Si le Corso ne mérite nullement l'éloge qu'en a fait Stendhal, qui a dit que c'était la plus belle rue de l'univers, par contre le jardin du Pincio est digne de sa réputation; d'autres promenades à Londres, à Paris, à Vienne, sont ou plus étendues ou plus champêtres ou mieux dessinées, mais on chercherait vainement ailleurs quelque chose de comparable à la vue qui du haut de cette colline se déroule sur la ville de Rome, le cours du Tibre, Saint-Pierre et, au loin, la campagne romaine; avec cette vue devant les yeux on n'est pas sensible à l'étroitesse de ce petit jardin, pas plus qu'on ne remarque les affreux bustes des grands hommes illustres ou inconnus qui servent de bouteroues à ses allées.

Quand Aurélien n'avait pas rencontré Vaunoise dans le Corso, il était à peu près sûr de le trouver aux environs d'un palmier qui, à cette époque, formait le centre du Pincio, et autour duquel tout Rome venait tourner et se montrer pendant que jouait la musique militaire.

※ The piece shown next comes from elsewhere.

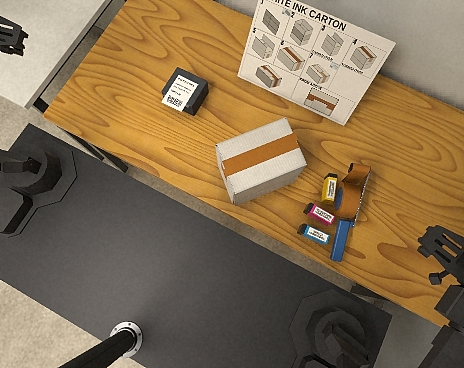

Alors, fidèle à son rôle de cicerone, Vaunoise lui désignait et lui nommait tous ceux et toutes celles qui défilaient lentement, à la queue, devant eux: le roi, accompagné de son grand écuyer, le comte Castellengo; le prince Humbert, en petit phaéton à rechampis rouges, avec le comte Brambilla près de lui; la princesse de Piémont en calèche, sur le siége de laquelle se tiennent raides et dignes ses valets de pied en livrée rouge, et ayant à ses côtés la duchesse Sforza Cesarini et le marquis Calabrini; dans un coupé, la princesse Ginelti, née de Valmy; la marquise Lavaggi; les quatre soeurs Bonaparte, la comtesse Roccogiovine, dont Sainte-Beuve a parlé sous le nom de princesse Julie; la princesse Gabrielli, la comtesse Campello, la comtesse Primoli; et encore, à cheval, M. Ludovico Brazza; le préfet de Rome, le comte Gadda; le duc de Ripalda, qui fut ambassadeur à Paris, et tous les étrangers, les étrangères: Anglais, Russes, Américains, qui, durant l'hiver, foisonnent à Rome: la comtesse Strogonoff, la princesse Bariatinski, le directeur de l'Académie de France, le peintre Hébert, et vingt autres, et cent autres.

Ce n'étaient pas seulement les noms de ceux qui tournaient devant eux que Vaunoise énumérait, c'était encore, selon sa promesse, leurs histoires qu'il racontait.

Il savait tout, et si la diplomatie est l'art de connaître la chronique scandaleuse et les histoires intimes du pays auprès duquel on est accrédité, il était déjà, malgré sa jeunesse, un habile diplomate.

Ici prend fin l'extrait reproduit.